Limi Sharif et al. Implement Sci Commun. .

Abstract

Background: Pain management after childbirth is widely variable, increasing risk of untreated pain, opioid harms, and inequitable experiences of care. The Creating Optimal Pain Management FOR Tailoring Care (COMFORT) clinical practice guideline (CPG) seeks to promote evidence-based, equitable acute peripartum pain management in the United States. We aimed to identify contextual conditions (i.e., barriers and facilitators) and discrete implementation strategies (i.e., theory-based actions taken to routinize a clinical practice) likely to influence COMFORT CPG uptake and specify corresponding multi-component implementation interventions at the perinatal quality collaborative- and unit-level.

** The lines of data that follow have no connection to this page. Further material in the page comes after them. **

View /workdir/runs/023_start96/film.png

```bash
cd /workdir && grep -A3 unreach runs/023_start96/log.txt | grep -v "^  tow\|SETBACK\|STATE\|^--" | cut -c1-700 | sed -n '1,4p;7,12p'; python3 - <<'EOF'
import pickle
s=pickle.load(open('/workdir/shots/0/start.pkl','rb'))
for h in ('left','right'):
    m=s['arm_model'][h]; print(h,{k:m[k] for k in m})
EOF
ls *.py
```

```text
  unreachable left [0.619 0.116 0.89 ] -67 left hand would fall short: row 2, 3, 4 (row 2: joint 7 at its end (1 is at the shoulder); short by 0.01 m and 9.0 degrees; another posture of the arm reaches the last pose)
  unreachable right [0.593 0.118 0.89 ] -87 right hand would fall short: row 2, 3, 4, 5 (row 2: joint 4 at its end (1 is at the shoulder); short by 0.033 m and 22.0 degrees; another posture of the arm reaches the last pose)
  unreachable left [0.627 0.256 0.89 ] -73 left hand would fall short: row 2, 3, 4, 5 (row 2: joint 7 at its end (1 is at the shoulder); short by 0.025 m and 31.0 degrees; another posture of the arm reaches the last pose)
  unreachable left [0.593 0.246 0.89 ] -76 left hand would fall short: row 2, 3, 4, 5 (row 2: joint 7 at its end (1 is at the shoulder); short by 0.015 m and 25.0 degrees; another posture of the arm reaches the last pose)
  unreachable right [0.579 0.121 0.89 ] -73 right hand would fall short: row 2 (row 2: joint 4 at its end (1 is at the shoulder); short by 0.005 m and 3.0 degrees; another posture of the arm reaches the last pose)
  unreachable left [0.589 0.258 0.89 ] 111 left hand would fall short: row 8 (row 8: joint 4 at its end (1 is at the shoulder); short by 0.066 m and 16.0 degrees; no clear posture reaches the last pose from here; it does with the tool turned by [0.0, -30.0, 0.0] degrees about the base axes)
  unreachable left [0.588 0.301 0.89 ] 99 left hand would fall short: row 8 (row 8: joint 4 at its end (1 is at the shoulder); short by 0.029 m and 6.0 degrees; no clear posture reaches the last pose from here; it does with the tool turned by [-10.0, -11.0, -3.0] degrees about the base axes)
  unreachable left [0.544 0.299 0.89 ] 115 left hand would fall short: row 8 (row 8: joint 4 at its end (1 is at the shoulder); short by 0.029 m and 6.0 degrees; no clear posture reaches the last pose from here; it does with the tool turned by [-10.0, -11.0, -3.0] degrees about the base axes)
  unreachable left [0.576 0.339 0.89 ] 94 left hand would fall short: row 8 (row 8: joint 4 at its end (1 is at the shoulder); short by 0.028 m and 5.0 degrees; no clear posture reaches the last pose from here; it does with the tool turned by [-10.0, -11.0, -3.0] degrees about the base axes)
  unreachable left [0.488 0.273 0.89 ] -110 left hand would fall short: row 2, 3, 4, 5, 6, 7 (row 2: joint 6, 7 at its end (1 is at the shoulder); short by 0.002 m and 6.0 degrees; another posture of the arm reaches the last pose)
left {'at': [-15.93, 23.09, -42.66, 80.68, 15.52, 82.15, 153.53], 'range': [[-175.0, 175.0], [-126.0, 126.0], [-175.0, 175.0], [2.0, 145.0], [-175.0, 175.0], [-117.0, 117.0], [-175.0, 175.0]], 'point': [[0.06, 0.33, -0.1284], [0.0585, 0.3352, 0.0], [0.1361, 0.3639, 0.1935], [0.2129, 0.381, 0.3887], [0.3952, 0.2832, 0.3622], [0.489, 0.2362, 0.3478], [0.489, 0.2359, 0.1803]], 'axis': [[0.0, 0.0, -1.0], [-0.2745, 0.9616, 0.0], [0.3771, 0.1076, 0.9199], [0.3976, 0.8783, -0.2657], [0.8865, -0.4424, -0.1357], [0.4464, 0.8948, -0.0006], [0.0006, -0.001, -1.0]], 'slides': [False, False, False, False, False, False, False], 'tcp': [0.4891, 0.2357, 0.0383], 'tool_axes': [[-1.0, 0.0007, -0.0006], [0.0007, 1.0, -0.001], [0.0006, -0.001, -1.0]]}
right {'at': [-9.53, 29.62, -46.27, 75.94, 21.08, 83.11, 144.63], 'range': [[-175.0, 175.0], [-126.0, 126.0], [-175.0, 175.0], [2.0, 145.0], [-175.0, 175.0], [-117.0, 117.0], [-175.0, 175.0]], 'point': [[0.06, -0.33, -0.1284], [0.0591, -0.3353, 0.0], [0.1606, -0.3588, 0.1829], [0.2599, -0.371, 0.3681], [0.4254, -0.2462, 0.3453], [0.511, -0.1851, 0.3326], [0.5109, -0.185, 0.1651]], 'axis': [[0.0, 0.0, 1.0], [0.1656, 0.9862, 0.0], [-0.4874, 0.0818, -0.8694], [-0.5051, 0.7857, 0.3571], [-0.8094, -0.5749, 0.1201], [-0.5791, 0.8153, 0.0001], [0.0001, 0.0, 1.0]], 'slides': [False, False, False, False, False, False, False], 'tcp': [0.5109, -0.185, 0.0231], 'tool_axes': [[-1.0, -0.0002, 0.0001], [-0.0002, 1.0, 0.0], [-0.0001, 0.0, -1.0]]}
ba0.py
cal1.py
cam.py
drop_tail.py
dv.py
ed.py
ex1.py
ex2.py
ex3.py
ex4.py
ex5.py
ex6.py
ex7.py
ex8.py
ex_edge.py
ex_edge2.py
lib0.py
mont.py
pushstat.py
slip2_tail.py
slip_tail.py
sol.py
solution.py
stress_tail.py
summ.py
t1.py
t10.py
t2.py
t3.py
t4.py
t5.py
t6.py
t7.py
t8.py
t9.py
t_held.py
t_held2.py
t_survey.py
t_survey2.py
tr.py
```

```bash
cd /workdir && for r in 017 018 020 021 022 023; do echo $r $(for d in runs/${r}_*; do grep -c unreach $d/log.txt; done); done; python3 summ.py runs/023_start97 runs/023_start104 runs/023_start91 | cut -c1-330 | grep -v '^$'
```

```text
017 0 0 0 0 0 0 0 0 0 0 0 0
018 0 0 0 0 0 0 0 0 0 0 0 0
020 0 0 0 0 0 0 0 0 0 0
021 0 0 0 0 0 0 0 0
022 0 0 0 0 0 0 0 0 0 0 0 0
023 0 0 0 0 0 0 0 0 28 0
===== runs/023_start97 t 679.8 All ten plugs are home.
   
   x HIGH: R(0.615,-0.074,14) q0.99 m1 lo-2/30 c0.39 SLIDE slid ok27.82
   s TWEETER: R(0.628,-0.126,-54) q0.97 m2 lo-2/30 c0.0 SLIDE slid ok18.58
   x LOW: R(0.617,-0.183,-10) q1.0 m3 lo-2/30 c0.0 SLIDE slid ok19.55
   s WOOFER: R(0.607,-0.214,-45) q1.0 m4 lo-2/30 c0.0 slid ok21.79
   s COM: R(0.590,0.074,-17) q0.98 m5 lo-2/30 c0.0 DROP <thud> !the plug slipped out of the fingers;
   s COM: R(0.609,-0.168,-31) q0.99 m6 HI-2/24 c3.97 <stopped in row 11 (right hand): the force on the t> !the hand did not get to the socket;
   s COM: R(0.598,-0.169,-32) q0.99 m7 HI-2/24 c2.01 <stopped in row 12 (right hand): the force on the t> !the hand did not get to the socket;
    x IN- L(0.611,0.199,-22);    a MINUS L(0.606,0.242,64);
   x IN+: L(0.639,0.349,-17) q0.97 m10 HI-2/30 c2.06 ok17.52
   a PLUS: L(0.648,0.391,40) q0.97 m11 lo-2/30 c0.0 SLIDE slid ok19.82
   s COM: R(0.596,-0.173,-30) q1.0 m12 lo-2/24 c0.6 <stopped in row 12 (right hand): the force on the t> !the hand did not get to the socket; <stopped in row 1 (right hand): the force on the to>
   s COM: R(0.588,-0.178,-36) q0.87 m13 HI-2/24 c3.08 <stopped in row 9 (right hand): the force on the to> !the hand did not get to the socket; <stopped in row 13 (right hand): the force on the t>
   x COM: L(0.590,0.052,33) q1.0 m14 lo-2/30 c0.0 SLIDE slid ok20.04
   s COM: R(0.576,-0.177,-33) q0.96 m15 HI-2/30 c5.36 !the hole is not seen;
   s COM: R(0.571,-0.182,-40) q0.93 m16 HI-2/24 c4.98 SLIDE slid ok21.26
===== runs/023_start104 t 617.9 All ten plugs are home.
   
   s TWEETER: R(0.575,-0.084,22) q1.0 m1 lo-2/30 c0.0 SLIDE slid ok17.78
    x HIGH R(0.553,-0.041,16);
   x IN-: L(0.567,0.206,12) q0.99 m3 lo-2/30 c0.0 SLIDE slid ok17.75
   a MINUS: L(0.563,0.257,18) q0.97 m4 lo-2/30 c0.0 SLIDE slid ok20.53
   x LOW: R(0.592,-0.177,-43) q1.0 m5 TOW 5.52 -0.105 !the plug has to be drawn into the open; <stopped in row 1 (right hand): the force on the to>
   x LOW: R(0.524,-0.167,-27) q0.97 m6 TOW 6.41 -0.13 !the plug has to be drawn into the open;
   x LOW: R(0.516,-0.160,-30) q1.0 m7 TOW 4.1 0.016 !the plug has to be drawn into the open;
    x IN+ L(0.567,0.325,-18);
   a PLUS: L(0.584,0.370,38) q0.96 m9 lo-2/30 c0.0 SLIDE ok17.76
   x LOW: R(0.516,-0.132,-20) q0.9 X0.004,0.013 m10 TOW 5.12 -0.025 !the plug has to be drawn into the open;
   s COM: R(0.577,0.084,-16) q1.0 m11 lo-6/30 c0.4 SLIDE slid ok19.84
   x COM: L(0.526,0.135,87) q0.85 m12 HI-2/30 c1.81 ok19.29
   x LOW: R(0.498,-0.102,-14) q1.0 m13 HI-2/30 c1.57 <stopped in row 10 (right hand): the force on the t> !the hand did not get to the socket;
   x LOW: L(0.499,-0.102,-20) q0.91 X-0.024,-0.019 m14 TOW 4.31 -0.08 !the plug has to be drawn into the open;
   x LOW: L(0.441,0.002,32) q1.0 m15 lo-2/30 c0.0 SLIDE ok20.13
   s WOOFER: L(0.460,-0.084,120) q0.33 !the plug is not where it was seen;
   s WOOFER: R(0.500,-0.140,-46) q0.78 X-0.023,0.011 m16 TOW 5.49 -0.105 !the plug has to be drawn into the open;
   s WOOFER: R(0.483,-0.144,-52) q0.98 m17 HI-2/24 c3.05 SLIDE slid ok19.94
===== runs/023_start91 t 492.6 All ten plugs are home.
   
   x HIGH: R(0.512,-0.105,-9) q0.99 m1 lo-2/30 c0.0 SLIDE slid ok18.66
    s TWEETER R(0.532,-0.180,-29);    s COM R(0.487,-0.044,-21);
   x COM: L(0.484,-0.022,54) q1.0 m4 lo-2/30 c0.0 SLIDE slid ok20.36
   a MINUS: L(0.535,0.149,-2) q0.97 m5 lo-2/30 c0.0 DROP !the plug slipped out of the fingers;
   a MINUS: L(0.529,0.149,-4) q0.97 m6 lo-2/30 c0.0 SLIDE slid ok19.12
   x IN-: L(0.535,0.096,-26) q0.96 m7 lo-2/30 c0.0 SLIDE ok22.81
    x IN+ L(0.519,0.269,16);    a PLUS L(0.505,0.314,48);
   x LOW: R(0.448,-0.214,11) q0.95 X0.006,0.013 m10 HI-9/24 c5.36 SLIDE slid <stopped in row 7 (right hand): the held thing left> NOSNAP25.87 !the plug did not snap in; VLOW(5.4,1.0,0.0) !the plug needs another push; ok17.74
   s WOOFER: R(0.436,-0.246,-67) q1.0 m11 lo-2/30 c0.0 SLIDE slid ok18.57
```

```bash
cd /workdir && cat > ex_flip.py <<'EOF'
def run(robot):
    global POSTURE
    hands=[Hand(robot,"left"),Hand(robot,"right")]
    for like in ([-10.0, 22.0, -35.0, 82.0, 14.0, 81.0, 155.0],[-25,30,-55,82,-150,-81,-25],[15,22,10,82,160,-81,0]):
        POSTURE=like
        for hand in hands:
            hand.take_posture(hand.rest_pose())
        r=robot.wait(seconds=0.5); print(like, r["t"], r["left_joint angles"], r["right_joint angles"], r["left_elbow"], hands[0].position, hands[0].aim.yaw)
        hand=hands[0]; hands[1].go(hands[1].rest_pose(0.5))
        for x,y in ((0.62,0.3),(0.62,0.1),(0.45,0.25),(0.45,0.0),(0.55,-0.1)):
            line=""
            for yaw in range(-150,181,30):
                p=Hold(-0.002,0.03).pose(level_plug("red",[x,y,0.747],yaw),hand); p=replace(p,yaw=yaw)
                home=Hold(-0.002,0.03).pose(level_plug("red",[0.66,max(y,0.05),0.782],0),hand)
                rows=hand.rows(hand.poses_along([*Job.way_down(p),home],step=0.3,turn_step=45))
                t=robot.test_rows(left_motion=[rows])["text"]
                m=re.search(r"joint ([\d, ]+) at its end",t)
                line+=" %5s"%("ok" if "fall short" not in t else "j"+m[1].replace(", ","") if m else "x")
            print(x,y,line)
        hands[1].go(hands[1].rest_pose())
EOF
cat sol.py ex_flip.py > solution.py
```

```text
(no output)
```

Methods: We conducted a qualitative study involving virtual individual interviews and focus groups. Interviews included individuals undergoing childbirth from 2018-2023, (recruited through two online registries), and actively practicing maternity clinicians and surgeons, (recruited via snowball sampling with the eDelphi panel creating the COMFORT CPG), caring for pregnant people in the United States. Focus groups included physicians, midwives, nurses, and unit-based quality improvement (QI) staff working at Michigan hospitals within the Obstetrics Initiative, a statewide perinatal quality collaborative funded by Blue Cross Blue Shield of Michigan and Blue Care Network. The Consolidated Framework for Implementation Research, Expert Recommendations for Implementing Change taxonomy, and Replicating Effective Programs framework informed data collection and analysis. Qualitative content analysis characterized influential contextual conditions, which were linked to implementation strategies and tools using principles of implementation mapping. We then specified multi-component implementation interventions for use by quality collaboratives and unit-based teams.

Results: From May-September 2023, we completed 57 semi-structured individual interviews (31 patients, 26 clinicians) and six focus groups (44 QI champions). Participants identified 10 key conditions influential for COMFORT CPG adoption. Findings enabled identification of five collaborative-level implementation strategies, 27 unit-level implementation strategies, and 12 associated tools to promote COMFORT CPG adoption including the specification of each strategy's hypothesized mechanism of action and each tool's goal and potential uses.

Conclusions: This work identifies contextual conditions and implementation strategies and tools at the perinatal quality collaborative and unit levels to promote COMFORT CPG adoption on maternity units. These findings may foster more rapid CPG implementation and thereby promote more equitable and evidence-based perinatal pain management care.

Keywords: CFIR; E-REP; ERIC; Guideline; Implementation; Intervention; Maternity care; Pain; Peripartum.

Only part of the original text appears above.